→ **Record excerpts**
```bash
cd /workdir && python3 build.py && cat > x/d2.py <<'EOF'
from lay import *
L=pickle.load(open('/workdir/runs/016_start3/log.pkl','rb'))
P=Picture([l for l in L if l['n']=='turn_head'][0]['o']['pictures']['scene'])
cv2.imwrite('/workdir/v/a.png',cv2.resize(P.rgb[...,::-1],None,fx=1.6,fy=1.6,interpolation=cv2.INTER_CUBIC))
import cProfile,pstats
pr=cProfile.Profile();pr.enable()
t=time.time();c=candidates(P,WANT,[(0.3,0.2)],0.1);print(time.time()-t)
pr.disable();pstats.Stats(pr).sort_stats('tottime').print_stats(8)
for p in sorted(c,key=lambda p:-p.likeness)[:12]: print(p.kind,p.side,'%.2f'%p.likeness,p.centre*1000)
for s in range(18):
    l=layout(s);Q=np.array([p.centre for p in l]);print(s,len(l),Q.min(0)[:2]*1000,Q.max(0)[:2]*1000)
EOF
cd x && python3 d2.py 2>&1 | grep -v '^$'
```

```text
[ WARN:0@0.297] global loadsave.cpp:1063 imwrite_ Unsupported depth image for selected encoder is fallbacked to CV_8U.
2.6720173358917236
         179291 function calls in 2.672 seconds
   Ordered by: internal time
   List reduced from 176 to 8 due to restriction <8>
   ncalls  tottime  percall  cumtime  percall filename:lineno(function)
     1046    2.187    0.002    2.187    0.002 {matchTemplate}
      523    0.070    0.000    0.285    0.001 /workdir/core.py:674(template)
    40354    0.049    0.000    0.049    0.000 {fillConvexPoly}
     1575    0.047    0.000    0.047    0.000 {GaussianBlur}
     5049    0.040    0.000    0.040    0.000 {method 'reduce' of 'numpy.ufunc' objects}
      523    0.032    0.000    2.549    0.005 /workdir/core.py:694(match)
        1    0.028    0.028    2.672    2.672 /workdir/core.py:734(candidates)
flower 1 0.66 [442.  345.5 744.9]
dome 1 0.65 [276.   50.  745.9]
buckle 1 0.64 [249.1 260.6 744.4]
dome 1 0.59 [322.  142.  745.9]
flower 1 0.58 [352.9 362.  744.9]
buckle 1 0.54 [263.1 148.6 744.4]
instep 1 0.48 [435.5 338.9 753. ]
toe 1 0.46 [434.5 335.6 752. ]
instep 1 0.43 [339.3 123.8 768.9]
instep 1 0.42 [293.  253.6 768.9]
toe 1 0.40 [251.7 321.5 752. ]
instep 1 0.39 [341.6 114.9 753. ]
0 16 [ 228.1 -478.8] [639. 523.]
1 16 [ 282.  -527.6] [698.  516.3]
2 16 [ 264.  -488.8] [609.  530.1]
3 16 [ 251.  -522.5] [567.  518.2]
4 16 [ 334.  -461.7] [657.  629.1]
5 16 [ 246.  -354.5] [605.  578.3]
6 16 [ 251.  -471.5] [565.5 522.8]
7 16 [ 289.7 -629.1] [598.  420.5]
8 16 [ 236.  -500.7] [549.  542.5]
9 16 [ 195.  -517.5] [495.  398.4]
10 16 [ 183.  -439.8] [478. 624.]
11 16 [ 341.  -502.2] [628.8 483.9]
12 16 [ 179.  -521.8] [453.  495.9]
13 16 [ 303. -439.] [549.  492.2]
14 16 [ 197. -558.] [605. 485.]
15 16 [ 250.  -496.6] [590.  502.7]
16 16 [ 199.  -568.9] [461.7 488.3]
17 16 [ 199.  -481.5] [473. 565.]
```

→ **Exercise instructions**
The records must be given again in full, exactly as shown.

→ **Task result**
```bash
cd /workdir && python3 build.py && cat > x/d2.py <<'EOF'
from lay import *
L=pickle.load(open('/workdir/runs/016_start3/log.pkl','rb'))
P=Picture([l for l in L if l['n']=='turn_head'][0]['o']['pictures']['scene'])
cv2.imwrite('/workdir/v/a.png',cv2.resize(P.rgb[...,::-1],None,fx=1.6,fy=1.6,interpolation=cv2.INTER_CUBIC))
import cProfile,pstats
pr=cProfile.Profile();pr.enable()
t=time.time();c=candidates(P,WANT,[(0.3,0.2)],0.1);print(time.time()-t)
pr.disable();pstats.Stats(pr).sort_stats('tottime').print_stats(8)
for p in sorted(c,key=lambda p:-p.likeness)[:12]: print(p.kind,p.side,'%.2f'%p.likeness,p.centre*1000)
for s in range(18):
    l=layout(s);Q=np.array([p.centre for p in l]);print(s,len(l),Q.min(0)[:2]*1000,Q.max(0)[:2]*1000)
EOF
cd x && python3 d2.py 2>&1 | grep -v '^$'
```

```text
[ WARN:0@0.297] global loadsave.cpp:1063 imwrite_ Unsupported depth image for selected encoder is fallbacked to CV_8U.
2.6720173358917236
         179291 function calls in 2.672 seconds
   Ordered by: internal time
   List reduced from 176 to 8 due to restriction <8>
   ncalls  tottime  percall  cumtime  percall filename:lineno(function)
     1046    2.187    0.002    2.187    0.002 {matchTemplate}
      523    0.070    0.000    0.285    0.001 /workdir/core.py:674(template)
    40354    0.049    0.000    0.049    0.000 {fillConvexPoly}
     1575    0.047    0.000    0.047    0.000 {GaussianBlur}
     5049    0.040    0.000    0.040    0.000 {method 'reduce' of 'numpy.ufunc' objects}
      523    0.032    0.000    2.549    0.005 /workdir/core.py:694(match)
        1    0.028    0.028    2.672    2.672 /workdir/core.py:734(candidates)
flower 1 0.66 [442.  345.5 744.9]
dome 1 0.65 [276.   50.  745.9]
buckle 1 0.64 [249.1 260.6 744.4]
dome 1 0.59 [322.  142.  745.9]
flower 1 0.58 [352.9 362.  744.9]
buckle 1 0.54 [263.1 148.6 744.4]
instep 1 0.48 [435.5 338.9 753. ]
toe 1 0.46 [434.5 335.6 752. ]
instep 1 0.43 [339.3 123.8 768.9]
instep 1 0.42 [293.  253.6 768.9]
toe 1 0.40 [251.7 321.5 752. ]
instep 1 0.39 [341.6 114.9 753. ]
0 16 [ 228.1 -478.8] [639. 523.]
1 16 [ 282.  -527.6] [698.  516.3]
2 16 [ 264.  -488.8] [609.  530.1]
3 16 [ 251.  -522.5] [567.  518.2]
4 16 [ 334.  -461.7] [657.  629.1]
5 16 [ 246.  -354.5] [605.  578.3]
6 16 [ 251.  -471.5] [565.5 522.8]
7 16 [ 289.7 -629.1] [598.  420.5]
8 16 [ 236.  -500.7] [549.  542.5]
9 16 [ 195.  -517.5] [495.  398.4]
10 16 [ 183.  -439.8] [478. 624.]
11 16 [ 341.  -502.2] [628.8 483.9]
12 16 [ 179.  -521.8] [453.  495.9]
13 16 [ 303. -439.] [549.  492.2]
14 16 [ 197. -558.] [605. 485.]
15 16 [ 250.  -496.6] [590.  502.7]
16 16 [ 199.  -568.9] [461.7 488.3]
17 16 [ 199.  -481.5] [473. 565.]
```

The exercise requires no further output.